You may also recognize the cameo of a Native American in the film. That part was played by Iron Eyes Cody, who made quite a career off his heritage. If you were alive in the 70’s, you can’t forget the television public service ad that showed a Native American in a looking at the pollution around him. He would shed a silent tear, and it captured the hearts of the entire country. Later it was revealed that Cody wasn’t American Indian at all. Turns out he was Italian. Both of his parents were Italian immigrants in 1924. I bet he had some mixed emotions on Columbus Day. He was exposed by a newspaper in his birth-state of Louisiana in 1996, a year after he was awarded for his contributions to film for Native Americans. To his death he denied his Italian ancestry.

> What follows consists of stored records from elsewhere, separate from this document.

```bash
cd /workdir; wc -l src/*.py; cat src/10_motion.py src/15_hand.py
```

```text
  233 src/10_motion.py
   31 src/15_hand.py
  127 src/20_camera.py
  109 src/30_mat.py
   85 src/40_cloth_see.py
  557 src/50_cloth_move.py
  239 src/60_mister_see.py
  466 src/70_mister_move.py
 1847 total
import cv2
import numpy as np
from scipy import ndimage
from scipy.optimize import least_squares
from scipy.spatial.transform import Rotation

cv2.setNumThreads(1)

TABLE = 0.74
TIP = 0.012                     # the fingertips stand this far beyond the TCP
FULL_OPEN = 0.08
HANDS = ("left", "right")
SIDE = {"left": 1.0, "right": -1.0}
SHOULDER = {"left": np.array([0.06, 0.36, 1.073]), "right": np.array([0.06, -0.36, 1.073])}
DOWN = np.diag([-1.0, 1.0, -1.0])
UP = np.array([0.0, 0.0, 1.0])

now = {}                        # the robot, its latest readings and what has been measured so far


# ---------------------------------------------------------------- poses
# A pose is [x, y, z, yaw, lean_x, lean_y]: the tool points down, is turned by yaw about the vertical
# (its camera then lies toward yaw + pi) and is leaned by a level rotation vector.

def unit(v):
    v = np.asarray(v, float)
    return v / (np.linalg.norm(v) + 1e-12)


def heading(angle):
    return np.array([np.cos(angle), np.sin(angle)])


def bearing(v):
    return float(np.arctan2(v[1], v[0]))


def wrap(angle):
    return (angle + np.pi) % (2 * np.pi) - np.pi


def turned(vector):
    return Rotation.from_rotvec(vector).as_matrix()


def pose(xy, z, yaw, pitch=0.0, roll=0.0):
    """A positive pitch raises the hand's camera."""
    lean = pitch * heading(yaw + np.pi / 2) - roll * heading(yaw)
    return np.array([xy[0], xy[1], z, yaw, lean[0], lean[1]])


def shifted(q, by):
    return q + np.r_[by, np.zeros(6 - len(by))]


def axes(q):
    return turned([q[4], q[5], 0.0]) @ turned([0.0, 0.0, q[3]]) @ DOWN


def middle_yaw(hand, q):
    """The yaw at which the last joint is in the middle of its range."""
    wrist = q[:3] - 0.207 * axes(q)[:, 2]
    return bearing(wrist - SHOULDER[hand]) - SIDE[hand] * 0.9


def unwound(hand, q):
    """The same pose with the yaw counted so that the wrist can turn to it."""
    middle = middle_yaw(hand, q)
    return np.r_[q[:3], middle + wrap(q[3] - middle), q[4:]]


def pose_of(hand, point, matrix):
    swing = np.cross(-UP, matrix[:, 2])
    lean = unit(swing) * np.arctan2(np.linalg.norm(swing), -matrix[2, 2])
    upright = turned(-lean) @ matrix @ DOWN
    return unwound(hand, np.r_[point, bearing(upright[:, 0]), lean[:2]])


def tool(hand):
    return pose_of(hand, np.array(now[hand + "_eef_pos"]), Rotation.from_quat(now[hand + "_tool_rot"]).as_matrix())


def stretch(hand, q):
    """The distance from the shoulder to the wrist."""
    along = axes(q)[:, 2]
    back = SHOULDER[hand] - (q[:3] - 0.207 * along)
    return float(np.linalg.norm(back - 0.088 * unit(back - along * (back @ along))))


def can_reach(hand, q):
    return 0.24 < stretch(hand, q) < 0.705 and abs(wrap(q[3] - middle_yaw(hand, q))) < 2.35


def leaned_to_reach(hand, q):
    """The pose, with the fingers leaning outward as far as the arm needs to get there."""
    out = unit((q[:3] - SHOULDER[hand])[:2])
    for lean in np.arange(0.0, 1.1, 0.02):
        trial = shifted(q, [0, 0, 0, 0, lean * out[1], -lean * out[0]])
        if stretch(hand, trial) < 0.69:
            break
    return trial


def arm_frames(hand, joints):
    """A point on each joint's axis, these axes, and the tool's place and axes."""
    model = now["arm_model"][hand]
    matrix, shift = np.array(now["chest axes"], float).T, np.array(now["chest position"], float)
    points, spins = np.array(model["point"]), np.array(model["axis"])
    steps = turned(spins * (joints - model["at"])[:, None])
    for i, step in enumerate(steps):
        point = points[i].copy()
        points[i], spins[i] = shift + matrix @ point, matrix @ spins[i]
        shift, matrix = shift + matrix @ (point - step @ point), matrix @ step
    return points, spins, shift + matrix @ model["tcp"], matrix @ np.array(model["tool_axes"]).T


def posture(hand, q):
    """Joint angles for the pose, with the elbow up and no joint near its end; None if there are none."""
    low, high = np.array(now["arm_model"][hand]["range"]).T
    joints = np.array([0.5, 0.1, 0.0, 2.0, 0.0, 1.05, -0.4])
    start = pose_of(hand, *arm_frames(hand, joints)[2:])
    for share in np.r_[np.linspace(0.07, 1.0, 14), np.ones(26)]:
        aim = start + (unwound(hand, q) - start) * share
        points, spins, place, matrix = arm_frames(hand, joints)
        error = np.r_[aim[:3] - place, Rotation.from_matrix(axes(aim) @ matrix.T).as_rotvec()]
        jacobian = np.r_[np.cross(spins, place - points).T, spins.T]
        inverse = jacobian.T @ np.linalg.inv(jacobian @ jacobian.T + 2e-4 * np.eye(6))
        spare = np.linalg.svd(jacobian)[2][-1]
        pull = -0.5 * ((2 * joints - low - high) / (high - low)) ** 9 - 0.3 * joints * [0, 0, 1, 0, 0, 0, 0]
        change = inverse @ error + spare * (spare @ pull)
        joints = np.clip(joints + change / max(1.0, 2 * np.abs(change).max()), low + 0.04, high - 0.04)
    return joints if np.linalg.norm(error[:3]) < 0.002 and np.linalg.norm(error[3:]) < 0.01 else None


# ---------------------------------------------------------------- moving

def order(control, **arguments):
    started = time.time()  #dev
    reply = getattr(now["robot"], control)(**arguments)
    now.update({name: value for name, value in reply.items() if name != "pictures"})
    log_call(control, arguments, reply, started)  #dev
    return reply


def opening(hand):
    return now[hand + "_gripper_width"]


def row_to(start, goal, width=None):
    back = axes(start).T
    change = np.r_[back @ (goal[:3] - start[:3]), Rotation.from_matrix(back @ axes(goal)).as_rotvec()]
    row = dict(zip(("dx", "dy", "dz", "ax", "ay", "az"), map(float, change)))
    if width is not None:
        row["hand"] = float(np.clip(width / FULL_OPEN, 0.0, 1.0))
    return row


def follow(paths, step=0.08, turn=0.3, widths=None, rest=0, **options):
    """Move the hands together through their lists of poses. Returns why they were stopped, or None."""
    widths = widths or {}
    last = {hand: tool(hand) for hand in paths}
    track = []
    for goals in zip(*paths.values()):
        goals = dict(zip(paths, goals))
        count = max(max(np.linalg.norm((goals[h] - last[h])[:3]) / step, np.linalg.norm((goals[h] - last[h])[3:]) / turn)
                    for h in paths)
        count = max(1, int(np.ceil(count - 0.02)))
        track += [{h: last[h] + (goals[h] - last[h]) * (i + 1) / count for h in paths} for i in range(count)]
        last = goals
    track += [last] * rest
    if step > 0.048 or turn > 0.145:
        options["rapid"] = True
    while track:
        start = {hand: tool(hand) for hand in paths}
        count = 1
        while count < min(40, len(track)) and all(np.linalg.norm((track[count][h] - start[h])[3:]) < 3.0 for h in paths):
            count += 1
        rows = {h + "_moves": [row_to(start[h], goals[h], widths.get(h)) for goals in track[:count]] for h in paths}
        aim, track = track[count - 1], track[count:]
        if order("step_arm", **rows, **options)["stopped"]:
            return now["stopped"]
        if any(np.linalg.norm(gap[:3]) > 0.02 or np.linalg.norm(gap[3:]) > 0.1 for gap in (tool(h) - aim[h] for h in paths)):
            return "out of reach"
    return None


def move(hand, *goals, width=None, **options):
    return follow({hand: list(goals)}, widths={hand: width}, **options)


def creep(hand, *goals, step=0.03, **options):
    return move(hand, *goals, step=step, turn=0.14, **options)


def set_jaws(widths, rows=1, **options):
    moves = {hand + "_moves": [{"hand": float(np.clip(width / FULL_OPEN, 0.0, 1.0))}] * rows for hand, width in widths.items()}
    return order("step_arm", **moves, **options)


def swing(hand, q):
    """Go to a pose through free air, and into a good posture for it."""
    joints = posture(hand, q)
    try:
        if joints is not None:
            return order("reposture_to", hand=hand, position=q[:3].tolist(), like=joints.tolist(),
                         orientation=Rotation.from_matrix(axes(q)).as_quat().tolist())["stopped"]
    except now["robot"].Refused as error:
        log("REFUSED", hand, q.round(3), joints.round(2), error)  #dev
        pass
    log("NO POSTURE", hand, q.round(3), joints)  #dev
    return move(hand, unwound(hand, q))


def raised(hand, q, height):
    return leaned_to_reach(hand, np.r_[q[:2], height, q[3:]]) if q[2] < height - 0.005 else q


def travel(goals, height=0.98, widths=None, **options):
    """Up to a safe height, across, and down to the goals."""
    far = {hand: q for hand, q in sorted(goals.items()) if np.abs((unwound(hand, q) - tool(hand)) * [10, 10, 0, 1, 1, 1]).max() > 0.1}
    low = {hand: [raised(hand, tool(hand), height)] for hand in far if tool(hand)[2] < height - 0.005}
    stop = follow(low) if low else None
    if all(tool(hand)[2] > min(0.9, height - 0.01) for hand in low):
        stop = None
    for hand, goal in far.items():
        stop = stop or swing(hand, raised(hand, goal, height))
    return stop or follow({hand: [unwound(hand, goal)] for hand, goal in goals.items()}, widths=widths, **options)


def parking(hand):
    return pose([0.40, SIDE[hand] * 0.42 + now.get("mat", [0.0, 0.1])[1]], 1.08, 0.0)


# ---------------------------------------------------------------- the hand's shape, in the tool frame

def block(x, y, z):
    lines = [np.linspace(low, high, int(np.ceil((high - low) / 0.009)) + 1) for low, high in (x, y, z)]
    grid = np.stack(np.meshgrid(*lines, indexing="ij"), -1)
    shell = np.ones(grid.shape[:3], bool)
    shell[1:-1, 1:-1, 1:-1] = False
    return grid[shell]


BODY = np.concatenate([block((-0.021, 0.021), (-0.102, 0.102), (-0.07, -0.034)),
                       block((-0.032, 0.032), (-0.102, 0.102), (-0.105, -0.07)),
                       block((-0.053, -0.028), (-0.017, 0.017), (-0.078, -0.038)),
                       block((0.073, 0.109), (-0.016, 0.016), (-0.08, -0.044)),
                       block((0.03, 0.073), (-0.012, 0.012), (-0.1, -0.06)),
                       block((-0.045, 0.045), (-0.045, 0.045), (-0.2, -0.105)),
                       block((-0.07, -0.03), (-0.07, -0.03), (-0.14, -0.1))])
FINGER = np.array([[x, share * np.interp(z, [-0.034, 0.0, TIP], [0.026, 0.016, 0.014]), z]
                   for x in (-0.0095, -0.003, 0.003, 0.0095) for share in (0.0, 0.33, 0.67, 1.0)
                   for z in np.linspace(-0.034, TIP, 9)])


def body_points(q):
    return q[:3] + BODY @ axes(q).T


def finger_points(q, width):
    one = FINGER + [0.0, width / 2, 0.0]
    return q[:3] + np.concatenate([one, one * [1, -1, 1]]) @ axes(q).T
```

Who would do that?
The film had to change quite a bit from the novel. This was a time of the reinstatement of what was known as the Hollywood Code, and it set the kinds of standards that prohibited some of the language of the book from making its way into the film. The ironic thing about it all is that a film about puritanical rules was itself limited by a modern version of the same kinds of restrictions, and sexual themes were high up on both lists. Today it’s an historical look both on 17th Century New England and that moment in Hollywood when everything changed and the movies talked. Everything changed. “It would take but a moment.”